Los programas de vuelo en condiciones extremas llevan a exponer al avión a situaciones metereológicas adversas de frío polar con existencia de hielo en las alas, calor desértico o altitud elevada.

  • Los aviones llegan a ser sometidos en tierra a temperaturas extremas, que dependen de los márgenes operativos para el despegue para los que el fabricante solicite la aprobación, pero que pueden llegar hasta 45 grados bajo cero y 50 grados sobre cero. En estas condiciones se comprueba el correcto funcionamiento de los sistemas esenciales de los aviones, como motores, frenos, navegación, así como las condiciones de temperatura en la cabina de pasajeros.
  • También se somete al avión a operaciones en pistas de altitud elevada (llegándose a los 4.000 metros de altitud como es el caso del aeropuerto de La Paz en Bolivia) y con condiciones de calor extremo, para comprobar el perfecto funcionamiento de motores y las unidades auxiliares de energía (APU).
  • Se realizan vuelos atravesando tormentas de hielo para comprobar el comportamiento y el funcionamiento de los sistemas antihielo y de deshielo.

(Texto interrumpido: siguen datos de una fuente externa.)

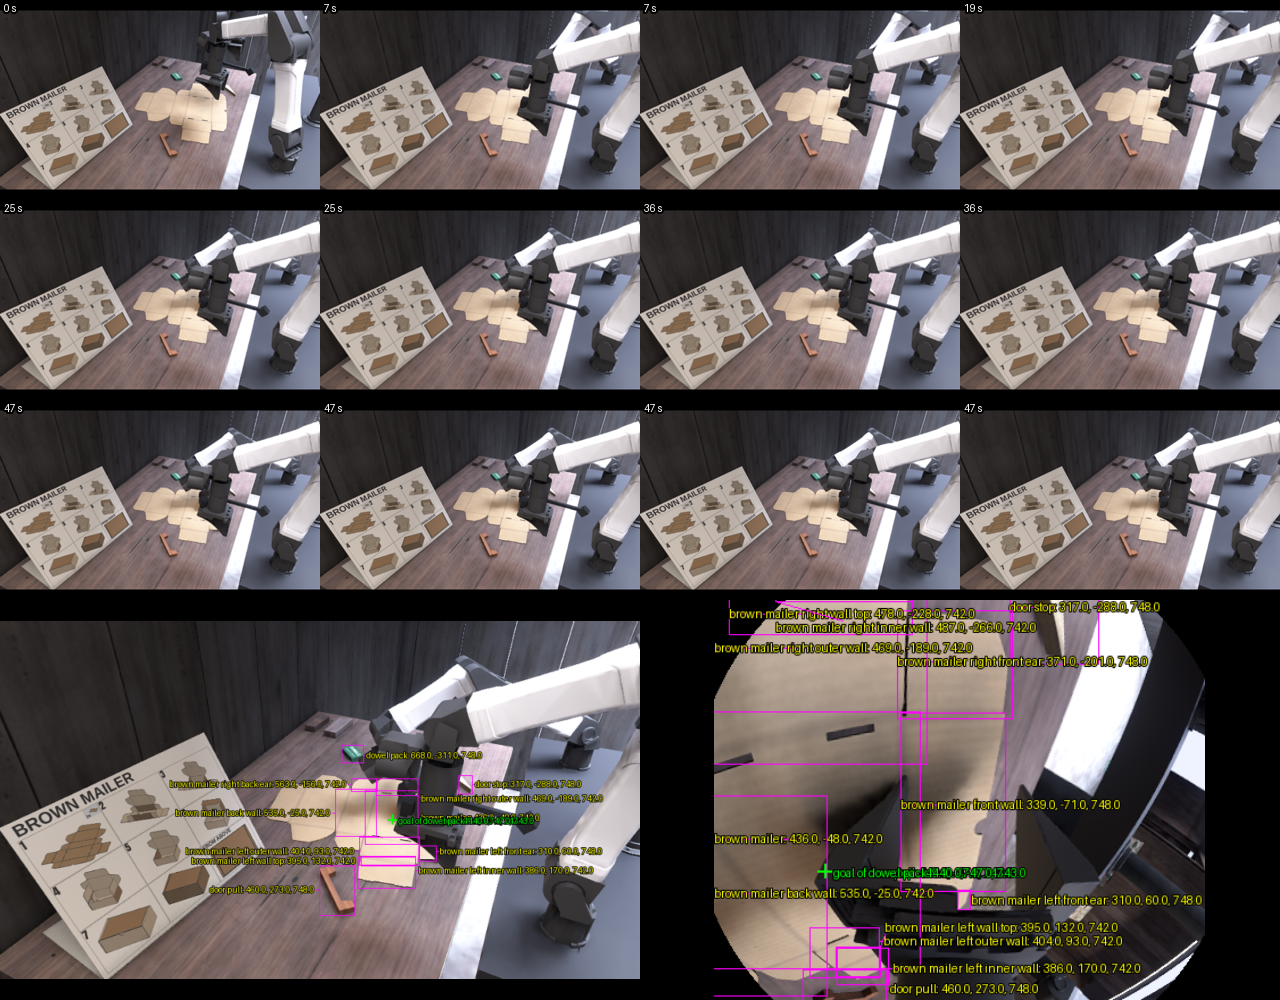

Otras pruebas de vuelo en condiciones extremas verifican el comportamiento del avión en caso de agua en pista, situaciones de viento cruzado, o condiciones de fuerzas g negativas.

  • Por el peligro que supone para los motores la ingestión de agua, se somete a los aviones a aterrizajes en pistas inundadas para verificar que el diseño aerodinámico, así como el del tren de aterrizaje, es tal que impide la entrada de agua en los motores.
  • Respecto a situaciones con viento extremo, durante los vuelos de prueba se comprueba el correcto funcionamiento de los sistemas de estabilización así como la desviación sufrida respecto de la línea central de aterrizaje normal. Los aviones de gran capacidad de última generación son capaces de aterrizar en condiciones de viento cruzado de hasta 100 km/h, con una desviación máxima respecto de la línea central de aterrizaje de únicamente 5,4 metros.
  • Al poderse dar el caso de que el avión experimente fuerzas g negativas durante situaciones de turbulencias, durante la certificación tipo se somete a vuelos en dichas condiciones para comprobar el correcto funcionamiento de todos los sistemas críticos para la seguridad del vuelo.

Una de las últimas pruebas de vuelo a las que se somete el avión, es la de funcionalidad y fiabilidad, en la que se simulan vuelos de línea, a poder ser con tripulaciones y personal de mantenimiento de una compañía aérea, y con una cantidad de pasaje (habitualmente empleados del fabricante que se ofrecen voluntarios) representativa de las características comerciales objetivo.

Se suele tratar de vuelos de una duración representativa de lo que luego será una operación comercial típica del avión, con el objetivo de comprobar el correcto funcionamiento de todos los sistemas del avión, con especial atención a los aspectos de la cabina de pasajeros, como los sistemas de ventilación, la temperatura, los niveles de ruido etc.

Por último, en caso de que los nuevos aviones supongan una completa innovación en el estado del arte aeronáutico, se realizan pruebas de vuelo para verificar la compatibilidad con las infraestructuras aeroportuarias.

  • Durante estas pruebas, los nuevos aviones realizan vuelos de visita a una serie de aeropuertos mundiales.
  • Una vez en tierra, se comprueba la compatibilidad del avión con los servicios ofrecidos por los aeropuertos en tierra como: handling, abastecimiento de combustible, rampas de pasajeros, etc.